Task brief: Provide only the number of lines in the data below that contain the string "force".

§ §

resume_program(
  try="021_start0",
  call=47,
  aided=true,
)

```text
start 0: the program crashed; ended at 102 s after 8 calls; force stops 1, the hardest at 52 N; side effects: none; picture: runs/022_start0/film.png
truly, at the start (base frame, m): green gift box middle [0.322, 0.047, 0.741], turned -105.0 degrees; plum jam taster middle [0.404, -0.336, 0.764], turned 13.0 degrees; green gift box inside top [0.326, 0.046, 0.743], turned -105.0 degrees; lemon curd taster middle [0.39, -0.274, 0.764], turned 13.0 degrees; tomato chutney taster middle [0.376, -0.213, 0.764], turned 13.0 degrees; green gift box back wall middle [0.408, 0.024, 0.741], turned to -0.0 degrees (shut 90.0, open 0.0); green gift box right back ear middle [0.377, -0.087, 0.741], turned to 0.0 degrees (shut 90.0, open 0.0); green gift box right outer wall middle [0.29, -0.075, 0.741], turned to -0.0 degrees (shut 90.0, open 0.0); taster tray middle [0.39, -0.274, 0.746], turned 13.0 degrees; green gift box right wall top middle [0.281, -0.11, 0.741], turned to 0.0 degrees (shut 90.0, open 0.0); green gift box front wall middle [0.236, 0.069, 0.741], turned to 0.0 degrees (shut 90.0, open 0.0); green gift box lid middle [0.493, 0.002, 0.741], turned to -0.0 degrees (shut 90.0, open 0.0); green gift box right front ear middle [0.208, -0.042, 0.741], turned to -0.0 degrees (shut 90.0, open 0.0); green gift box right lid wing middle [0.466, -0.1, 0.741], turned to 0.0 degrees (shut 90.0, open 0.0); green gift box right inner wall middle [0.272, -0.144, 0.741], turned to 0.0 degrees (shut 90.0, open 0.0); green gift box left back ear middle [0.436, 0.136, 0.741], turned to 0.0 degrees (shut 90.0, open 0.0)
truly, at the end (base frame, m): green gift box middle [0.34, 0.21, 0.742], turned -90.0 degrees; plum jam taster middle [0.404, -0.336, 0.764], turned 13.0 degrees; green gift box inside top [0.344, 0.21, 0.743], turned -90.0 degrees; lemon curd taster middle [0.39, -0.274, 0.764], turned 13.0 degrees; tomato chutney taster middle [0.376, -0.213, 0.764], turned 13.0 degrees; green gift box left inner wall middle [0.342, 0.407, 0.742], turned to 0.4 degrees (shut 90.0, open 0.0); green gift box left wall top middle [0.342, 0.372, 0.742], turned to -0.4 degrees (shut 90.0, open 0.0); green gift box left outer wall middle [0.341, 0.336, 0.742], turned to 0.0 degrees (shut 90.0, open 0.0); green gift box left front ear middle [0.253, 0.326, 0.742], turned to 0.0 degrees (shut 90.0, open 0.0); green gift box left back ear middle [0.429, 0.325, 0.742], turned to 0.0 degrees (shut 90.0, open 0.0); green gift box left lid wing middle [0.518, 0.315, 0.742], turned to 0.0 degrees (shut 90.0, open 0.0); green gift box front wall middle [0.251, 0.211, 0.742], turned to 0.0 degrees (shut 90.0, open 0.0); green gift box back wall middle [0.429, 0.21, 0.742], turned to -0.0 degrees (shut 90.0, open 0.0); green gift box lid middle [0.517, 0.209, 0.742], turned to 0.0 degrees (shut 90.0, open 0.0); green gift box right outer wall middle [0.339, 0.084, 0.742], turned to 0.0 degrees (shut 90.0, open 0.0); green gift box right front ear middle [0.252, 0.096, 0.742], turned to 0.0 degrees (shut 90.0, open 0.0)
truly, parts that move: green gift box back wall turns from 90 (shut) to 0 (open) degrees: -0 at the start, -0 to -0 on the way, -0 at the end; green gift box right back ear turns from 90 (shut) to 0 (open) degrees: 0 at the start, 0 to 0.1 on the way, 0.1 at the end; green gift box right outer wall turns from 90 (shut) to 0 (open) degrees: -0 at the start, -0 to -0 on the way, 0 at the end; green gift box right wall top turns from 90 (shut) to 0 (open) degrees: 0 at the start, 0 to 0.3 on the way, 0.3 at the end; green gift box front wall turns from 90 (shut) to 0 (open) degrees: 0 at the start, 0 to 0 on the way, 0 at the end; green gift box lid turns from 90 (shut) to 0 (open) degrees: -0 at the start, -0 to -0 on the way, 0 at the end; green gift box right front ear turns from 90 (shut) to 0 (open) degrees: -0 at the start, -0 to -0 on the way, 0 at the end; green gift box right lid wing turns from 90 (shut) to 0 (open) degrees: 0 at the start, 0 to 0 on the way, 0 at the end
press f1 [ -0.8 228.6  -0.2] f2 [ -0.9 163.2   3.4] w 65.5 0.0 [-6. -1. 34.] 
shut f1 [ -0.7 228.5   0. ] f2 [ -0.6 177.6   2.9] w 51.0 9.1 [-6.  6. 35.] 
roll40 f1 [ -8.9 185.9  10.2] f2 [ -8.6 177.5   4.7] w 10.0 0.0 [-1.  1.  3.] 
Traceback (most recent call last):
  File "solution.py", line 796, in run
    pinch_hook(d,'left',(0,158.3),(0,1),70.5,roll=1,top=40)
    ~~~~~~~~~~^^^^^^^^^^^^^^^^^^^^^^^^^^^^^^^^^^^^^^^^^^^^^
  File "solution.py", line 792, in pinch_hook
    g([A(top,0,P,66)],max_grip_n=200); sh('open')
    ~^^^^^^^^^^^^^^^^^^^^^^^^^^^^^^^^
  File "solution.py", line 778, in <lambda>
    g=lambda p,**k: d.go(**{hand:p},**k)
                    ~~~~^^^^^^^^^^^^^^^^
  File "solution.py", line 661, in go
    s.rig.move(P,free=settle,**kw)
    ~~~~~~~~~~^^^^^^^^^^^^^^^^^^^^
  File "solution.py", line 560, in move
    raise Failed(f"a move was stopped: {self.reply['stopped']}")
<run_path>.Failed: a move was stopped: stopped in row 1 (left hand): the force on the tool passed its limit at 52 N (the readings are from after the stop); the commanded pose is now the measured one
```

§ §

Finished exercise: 2